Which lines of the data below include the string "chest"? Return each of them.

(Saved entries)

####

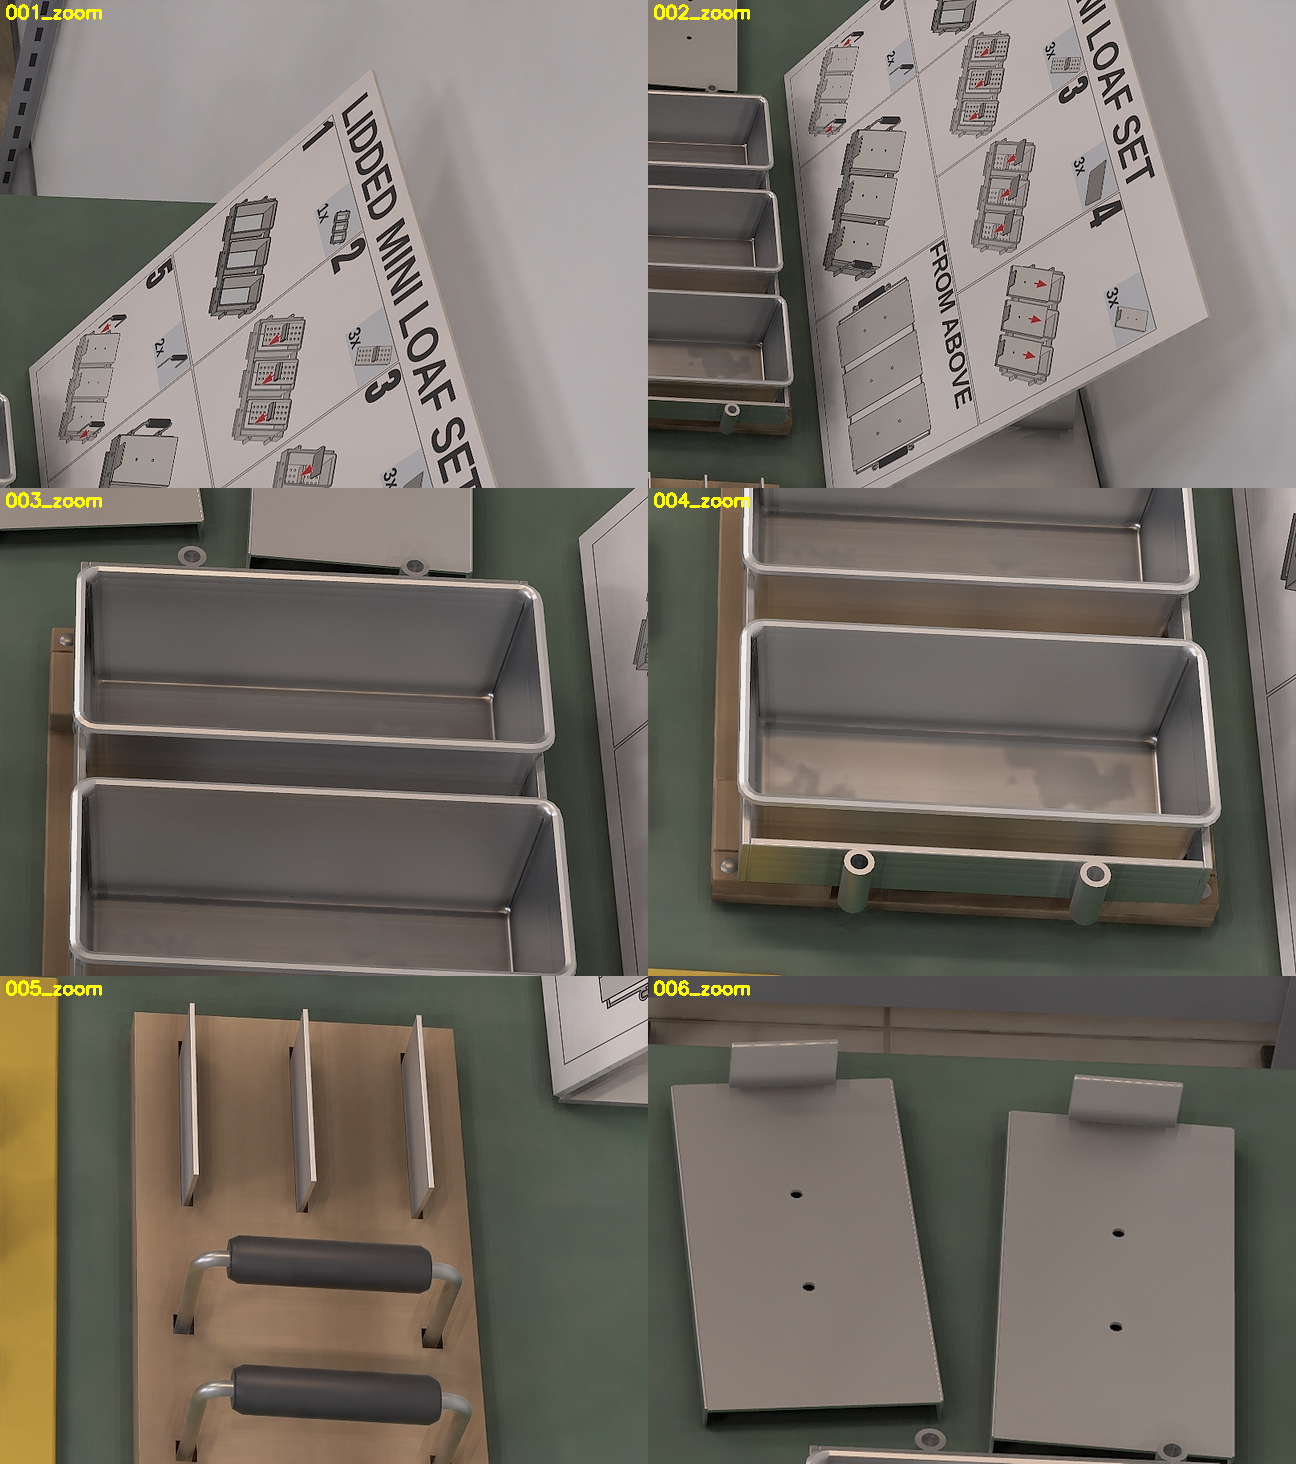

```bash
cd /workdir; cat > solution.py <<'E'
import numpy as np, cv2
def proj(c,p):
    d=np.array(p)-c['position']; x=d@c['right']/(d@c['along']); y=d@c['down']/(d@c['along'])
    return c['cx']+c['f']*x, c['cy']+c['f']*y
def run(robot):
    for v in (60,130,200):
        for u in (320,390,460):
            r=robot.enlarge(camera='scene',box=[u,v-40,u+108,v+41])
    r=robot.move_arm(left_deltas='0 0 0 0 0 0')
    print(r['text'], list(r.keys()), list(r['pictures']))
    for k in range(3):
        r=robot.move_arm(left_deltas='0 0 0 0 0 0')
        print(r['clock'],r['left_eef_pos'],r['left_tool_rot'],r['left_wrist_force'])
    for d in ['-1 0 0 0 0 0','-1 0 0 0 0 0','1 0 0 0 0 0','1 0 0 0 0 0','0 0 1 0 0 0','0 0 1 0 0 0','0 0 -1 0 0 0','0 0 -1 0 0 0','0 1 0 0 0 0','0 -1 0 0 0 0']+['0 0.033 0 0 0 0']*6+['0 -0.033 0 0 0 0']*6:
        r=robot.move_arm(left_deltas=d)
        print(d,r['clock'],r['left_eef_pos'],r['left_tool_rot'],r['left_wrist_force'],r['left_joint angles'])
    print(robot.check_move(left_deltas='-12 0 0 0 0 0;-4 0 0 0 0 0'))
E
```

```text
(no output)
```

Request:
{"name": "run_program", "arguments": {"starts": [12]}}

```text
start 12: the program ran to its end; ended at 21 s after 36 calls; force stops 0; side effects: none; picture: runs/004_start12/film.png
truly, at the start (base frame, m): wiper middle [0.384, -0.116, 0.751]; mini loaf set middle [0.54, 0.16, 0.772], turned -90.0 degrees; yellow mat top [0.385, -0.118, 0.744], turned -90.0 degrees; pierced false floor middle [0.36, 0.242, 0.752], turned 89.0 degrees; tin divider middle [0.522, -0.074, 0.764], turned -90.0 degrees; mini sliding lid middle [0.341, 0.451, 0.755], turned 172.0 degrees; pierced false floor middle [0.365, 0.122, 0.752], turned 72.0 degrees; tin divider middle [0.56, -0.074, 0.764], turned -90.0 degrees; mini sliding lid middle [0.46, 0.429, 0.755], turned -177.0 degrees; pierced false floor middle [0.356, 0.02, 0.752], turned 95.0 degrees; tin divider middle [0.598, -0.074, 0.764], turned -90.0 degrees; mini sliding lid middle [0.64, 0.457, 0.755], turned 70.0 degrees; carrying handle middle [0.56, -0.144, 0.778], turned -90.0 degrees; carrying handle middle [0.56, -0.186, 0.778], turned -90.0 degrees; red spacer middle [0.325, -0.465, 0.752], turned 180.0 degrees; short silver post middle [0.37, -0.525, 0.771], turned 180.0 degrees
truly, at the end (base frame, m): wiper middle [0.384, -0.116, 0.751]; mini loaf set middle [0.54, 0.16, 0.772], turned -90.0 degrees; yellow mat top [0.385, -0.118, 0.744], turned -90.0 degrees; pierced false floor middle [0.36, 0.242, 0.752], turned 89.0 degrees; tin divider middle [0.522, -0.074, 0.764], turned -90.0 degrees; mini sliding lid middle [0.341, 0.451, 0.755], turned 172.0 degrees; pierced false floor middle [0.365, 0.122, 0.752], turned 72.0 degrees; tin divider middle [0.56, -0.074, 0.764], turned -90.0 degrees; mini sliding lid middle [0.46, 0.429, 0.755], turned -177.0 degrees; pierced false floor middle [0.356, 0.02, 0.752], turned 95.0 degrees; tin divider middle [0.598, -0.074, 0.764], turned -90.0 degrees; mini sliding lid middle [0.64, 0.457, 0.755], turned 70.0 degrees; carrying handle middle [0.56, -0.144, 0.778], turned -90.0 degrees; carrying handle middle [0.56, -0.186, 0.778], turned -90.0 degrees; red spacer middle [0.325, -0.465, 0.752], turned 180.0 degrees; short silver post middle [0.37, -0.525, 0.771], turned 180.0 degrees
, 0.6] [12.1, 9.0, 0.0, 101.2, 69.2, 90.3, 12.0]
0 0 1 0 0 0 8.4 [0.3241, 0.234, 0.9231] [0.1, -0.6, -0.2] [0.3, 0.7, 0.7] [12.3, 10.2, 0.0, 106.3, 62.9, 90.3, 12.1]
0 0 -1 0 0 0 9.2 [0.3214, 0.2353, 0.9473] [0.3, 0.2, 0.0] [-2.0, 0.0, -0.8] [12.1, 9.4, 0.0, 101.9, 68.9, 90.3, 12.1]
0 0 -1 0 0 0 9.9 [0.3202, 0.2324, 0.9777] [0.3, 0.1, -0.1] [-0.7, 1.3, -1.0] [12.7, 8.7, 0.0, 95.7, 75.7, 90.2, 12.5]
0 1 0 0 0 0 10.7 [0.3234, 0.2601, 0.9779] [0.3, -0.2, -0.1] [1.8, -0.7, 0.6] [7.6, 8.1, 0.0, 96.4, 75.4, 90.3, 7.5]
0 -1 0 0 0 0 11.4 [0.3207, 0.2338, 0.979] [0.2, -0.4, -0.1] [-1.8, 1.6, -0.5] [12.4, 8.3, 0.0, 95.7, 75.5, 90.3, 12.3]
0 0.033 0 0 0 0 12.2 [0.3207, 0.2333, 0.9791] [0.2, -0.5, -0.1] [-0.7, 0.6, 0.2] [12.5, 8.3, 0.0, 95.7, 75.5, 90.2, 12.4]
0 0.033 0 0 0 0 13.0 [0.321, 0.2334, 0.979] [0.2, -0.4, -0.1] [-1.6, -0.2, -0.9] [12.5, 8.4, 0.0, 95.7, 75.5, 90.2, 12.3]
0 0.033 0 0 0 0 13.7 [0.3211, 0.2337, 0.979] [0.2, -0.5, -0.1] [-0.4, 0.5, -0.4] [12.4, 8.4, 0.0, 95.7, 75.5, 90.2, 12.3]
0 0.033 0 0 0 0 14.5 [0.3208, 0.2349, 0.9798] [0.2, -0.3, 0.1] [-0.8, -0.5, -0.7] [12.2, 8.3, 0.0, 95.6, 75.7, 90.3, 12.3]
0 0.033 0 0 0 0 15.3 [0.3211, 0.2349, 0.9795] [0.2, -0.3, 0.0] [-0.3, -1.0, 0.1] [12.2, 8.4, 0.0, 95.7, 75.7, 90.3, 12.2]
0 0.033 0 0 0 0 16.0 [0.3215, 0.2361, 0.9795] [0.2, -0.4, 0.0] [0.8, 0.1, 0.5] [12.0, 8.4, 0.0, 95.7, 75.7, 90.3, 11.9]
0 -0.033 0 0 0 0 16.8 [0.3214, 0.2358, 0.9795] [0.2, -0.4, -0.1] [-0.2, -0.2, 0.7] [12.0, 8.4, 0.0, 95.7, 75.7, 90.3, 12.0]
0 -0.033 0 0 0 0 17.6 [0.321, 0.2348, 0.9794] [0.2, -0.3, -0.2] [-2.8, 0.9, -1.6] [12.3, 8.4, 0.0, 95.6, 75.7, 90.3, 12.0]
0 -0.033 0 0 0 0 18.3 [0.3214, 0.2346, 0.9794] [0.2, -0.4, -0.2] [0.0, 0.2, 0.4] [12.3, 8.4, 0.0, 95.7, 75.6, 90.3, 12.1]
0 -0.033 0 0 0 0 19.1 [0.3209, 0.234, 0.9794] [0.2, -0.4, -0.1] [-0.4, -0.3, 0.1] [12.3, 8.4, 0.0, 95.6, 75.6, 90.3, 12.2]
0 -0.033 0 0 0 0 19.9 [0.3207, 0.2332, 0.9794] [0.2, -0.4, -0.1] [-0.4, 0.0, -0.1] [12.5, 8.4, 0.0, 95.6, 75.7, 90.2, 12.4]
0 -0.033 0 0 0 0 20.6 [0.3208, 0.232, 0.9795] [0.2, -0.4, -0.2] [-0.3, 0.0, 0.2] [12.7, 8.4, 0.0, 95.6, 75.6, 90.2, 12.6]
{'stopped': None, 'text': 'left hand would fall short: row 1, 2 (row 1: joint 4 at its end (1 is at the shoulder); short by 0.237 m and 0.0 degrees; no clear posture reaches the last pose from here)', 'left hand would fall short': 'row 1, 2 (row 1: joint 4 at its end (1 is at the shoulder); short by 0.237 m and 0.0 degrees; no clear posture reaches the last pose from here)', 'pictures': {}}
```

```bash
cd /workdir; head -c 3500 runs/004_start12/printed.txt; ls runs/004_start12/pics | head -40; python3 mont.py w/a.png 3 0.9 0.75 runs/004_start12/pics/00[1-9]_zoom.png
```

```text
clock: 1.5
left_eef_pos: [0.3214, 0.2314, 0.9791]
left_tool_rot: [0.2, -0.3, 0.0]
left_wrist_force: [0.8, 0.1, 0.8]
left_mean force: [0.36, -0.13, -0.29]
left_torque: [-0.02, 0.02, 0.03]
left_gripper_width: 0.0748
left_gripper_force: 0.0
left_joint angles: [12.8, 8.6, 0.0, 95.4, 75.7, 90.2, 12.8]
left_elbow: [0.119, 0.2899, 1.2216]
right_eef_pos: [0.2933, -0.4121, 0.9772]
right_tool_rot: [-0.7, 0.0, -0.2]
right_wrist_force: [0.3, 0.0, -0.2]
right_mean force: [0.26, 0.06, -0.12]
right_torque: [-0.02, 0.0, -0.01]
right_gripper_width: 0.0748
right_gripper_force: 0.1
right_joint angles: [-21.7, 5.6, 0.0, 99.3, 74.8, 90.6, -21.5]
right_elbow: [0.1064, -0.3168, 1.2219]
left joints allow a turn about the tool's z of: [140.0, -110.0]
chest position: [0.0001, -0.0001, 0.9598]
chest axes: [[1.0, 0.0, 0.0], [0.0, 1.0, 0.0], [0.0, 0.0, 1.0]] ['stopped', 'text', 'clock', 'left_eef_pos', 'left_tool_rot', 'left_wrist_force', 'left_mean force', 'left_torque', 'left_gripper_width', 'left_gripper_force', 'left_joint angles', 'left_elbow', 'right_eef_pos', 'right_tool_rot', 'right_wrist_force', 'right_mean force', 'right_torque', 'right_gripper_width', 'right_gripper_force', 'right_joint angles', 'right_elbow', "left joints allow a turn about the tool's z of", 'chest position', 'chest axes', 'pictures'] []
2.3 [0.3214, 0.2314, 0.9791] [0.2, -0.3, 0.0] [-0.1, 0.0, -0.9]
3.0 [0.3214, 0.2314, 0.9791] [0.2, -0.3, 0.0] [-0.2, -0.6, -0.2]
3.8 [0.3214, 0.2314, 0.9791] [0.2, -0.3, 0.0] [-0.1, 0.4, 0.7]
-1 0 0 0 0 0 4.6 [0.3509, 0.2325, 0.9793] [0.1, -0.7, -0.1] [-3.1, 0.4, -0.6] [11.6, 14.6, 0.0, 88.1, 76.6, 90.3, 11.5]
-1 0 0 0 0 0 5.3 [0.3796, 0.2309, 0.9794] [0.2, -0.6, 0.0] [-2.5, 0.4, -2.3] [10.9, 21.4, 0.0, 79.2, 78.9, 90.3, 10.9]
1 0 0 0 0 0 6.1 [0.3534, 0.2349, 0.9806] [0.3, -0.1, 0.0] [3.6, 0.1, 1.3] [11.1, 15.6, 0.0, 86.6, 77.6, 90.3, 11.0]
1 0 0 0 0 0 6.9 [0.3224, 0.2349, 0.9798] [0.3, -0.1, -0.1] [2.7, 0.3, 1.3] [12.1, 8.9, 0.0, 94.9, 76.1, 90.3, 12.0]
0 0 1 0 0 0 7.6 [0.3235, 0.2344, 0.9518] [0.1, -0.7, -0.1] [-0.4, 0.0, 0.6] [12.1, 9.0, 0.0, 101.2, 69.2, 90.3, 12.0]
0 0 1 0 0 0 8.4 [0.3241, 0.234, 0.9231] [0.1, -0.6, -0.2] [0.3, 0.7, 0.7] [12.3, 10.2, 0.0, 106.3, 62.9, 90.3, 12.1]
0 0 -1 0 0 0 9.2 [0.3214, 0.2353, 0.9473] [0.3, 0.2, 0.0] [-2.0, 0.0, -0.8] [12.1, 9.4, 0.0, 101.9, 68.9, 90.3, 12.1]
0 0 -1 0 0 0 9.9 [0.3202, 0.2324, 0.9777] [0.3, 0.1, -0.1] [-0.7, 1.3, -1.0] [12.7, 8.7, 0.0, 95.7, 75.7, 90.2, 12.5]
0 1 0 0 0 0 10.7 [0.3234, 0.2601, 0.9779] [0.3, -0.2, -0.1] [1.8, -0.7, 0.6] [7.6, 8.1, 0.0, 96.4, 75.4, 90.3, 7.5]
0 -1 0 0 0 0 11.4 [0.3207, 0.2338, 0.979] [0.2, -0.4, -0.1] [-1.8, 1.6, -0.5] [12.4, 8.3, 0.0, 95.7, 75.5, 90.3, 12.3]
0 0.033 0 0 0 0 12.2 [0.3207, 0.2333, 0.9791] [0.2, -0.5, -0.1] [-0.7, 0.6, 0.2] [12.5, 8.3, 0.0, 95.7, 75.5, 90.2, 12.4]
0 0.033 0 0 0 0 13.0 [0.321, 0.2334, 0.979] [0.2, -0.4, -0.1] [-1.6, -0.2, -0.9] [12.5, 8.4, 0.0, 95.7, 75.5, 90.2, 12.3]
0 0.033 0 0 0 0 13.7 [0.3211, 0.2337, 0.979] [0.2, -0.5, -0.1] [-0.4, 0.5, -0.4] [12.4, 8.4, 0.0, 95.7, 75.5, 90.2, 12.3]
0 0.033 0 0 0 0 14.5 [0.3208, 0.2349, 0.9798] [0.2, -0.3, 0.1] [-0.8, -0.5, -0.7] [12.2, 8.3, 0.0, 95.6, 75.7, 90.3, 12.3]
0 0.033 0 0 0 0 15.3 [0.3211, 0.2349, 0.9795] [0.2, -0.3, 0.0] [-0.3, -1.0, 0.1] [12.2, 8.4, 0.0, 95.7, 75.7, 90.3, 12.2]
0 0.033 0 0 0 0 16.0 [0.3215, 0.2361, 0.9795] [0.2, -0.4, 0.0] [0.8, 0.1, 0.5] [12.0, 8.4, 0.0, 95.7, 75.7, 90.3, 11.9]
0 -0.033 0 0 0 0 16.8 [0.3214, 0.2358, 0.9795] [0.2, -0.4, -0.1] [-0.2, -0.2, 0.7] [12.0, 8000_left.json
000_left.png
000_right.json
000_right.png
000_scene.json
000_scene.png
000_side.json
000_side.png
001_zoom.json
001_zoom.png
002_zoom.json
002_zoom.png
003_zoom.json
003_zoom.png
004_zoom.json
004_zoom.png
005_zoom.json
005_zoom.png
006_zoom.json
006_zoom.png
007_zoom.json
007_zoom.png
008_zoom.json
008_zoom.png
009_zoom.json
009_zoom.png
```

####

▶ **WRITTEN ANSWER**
chest position: [0.0001, -0.0001, 0.9598]
chest axes: [[1.0, 0.0, 0.0], [0.0, 1.0, 0.0], [0.0, 0.0, 1.0]] ['stopped', 'text', 'clock', 'left_eef_pos', 'left_tool_rot', 'left_wrist_force', 'left_mean force', 'left_torque', 'left_gripper_width', 'left_gripper_force', 'left_joint angles', 'left_elbow', 'right_eef_pos', 'right_tool_rot', 'right_wrist_force', 'right_mean force', 'right_torque', 'right_gripper_width', 'right_gripper_force', 'right_joint angles', 'right_elbow', "left joints allow a turn about the tool's z of", 'chest position', 'chest axes', 'pictures'] []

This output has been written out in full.